Expert evaluation: LISA utilises the diverse technical AI safety expertise of the LISA team and advisory board (consisting of member org representatives) to evaluate membership admissions. We draw from experience selecting mentors and mentees for MATS and solicit advice and references from MATS mentors, PhD supervisors, or industry employers(when applicable). Finally, we will predominantly only admit as Residents those with a track record of quality AI safety research (or a convincing reference) and evidence of an epistemic attitude of humility and curiosity.
Regular impact analysis: We will routinely evaluate LISA Residents’ impact to ensure that their work is still best supported at LISA. LISA Research fellows will attend biweekly meetings with LISA’s Research Director for constructive critique and mentorship and will be expected to report their progress every 3 months.
Adaptive approach: LISA will regularly and rigorously gather insights into what is viewed as more or less impactful areas of AI safety research. We will then update and adapt research support priorities accordingly.
We might not be able to attract and retain top potential AI safety researchers
Mitigations:
Ensure that member organisations and residents value LISA (see testimonials above for current evidence).
We have established an advisory board consisting of resident member organisation leads. We have frequent meetings to ensure they feel heard, their needs are met, and LISA is the most attractive home for them.
LISA will continue evolving to accommodate its resident individuals’ and member organisations' growing needs and ambitions. Indeed, this is part of our motivation for moving to a larger office space.
Attractive proposition: Our activities, outlined in our theory of change, will make LISA an appealing option for top researchers who might also have lucrative non-AI safety job offers. The current calibre of researchers and organisations based at LISA indicates waiting demand (even though we have yet to advertise ourselves beyond word of mouth).
Facilitating industry roles: “If AI Safety research impact is power law distributed, won’t the best researchers all find jobs in industry instead of LISA anyway?”
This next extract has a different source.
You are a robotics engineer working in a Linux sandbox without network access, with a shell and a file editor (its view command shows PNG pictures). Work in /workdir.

We view securing industry AI safety jobs for LISA residents as aligned with our mission. Since the best talent will also have great non-AI Safety job offers, it is important to provide a productive and attractive home.
Many agendas are currently not supported in industry - we think it is important to support those advancing otherwise neglected research agendas.
We might be redundant given the UK Government’s AI Safety Institute and other initiatives
This is a misconception. The AI Safety Institute (AISI) has a very different focus, concentrating on evaluating the impact and risks of frontier models.Instead, LISA will be a place where fundamental research can happen. We also house organisations like Apollo which is a partner of AISI, so the relationship is complementary and collaborative. With regard to other initiatives opening, we think that the existence of more safety institutes is good for AI Safety and it is good for individuals to have the choice between a range of options.
What other funding are you or your project getting?
We welcome funding from multiple sources. Our first 6 months were funded by Open Philanthropy and Lightspeed Grants. We are seeking further funding from Open Philanthropy and the Survival and Flourishing Fund, amongst others.